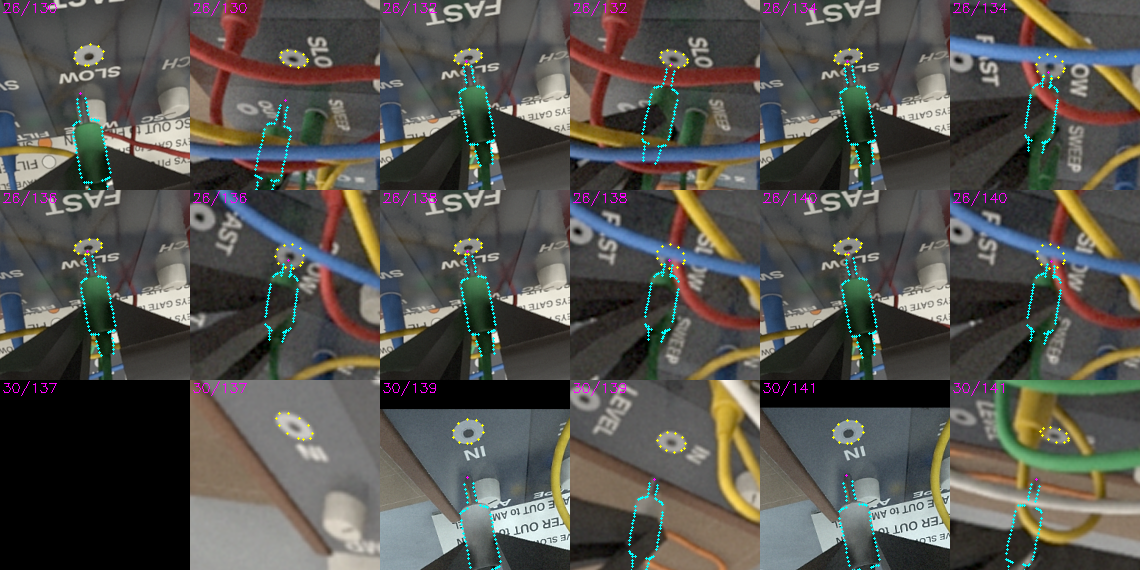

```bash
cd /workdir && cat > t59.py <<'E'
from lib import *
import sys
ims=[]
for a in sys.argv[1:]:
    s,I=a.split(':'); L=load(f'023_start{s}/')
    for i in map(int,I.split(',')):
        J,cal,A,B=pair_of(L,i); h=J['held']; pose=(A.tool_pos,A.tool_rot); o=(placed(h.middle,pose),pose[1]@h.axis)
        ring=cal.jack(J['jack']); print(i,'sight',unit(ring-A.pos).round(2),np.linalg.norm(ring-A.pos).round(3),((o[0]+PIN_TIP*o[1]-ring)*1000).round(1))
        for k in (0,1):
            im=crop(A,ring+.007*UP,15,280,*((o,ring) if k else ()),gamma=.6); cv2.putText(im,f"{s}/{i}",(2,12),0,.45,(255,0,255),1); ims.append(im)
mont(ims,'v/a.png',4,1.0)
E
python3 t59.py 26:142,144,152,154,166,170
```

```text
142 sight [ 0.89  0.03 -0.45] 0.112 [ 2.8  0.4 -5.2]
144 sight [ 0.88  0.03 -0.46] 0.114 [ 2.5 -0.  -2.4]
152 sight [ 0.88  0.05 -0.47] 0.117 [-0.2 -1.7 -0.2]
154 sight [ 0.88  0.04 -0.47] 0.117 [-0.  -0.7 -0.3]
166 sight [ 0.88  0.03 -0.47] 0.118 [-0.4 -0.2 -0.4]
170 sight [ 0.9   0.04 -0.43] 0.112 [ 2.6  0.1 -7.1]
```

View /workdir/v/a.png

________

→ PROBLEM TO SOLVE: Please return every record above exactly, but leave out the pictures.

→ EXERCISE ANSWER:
```bash
cd /workdir && cat > t59.py <<'E'
from lib import *
import sys
ims=[]
for a in sys.argv[1:]:
    s,I=a.split(':'); L=load(f'023_start{s}/')
    for i in map(int,I.split(',')):
        J,cal,A,B=pair_of(L,i); h=J['held']; pose=(A.tool_pos,A.tool_rot); o=(placed(h.middle,pose),pose[1]@h.axis)
        ring=cal.jack(J['jack']); print(i,'sight',unit(ring-A.pos).round(2),np.linalg.norm(ring-A.pos).round(3),((o[0]+PIN_TIP*o[1]-ring)*1000).round(1))
        for k in (0,1):
            im=crop(A,ring+.007*UP,15,280,*((o,ring) if k else ()),gamma=.6); cv2.putText(im,f"{s}/{i}",(2,12),0,.45,(255,0,255),1); ims.append(im)
mont(ims,'v/a.png',4,1.0)
E
python3 t59.py 26:142,144,152,154,166,170
```

```text
142 sight [ 0.89  0.03 -0.45] 0.112 [ 2.8  0.4 -5.2]
144 sight [ 0.88  0.03 -0.46] 0.114 [ 2.5 -0.  -2.4]
152 sight [ 0.88  0.05 -0.47] 0.117 [-0.2 -1.7 -0.2]
154 sight [ 0.88  0.04 -0.47] 0.117 [-0.  -0.7 -0.3]
166 sight [ 0.88  0.03 -0.47] 0.118 [-0.4 -0.2 -0.4]
170 sight [ 0.9   0.04 -0.43] 0.112 [ 2.6  0.1 -7.1]
```

View /workdir/v/a.png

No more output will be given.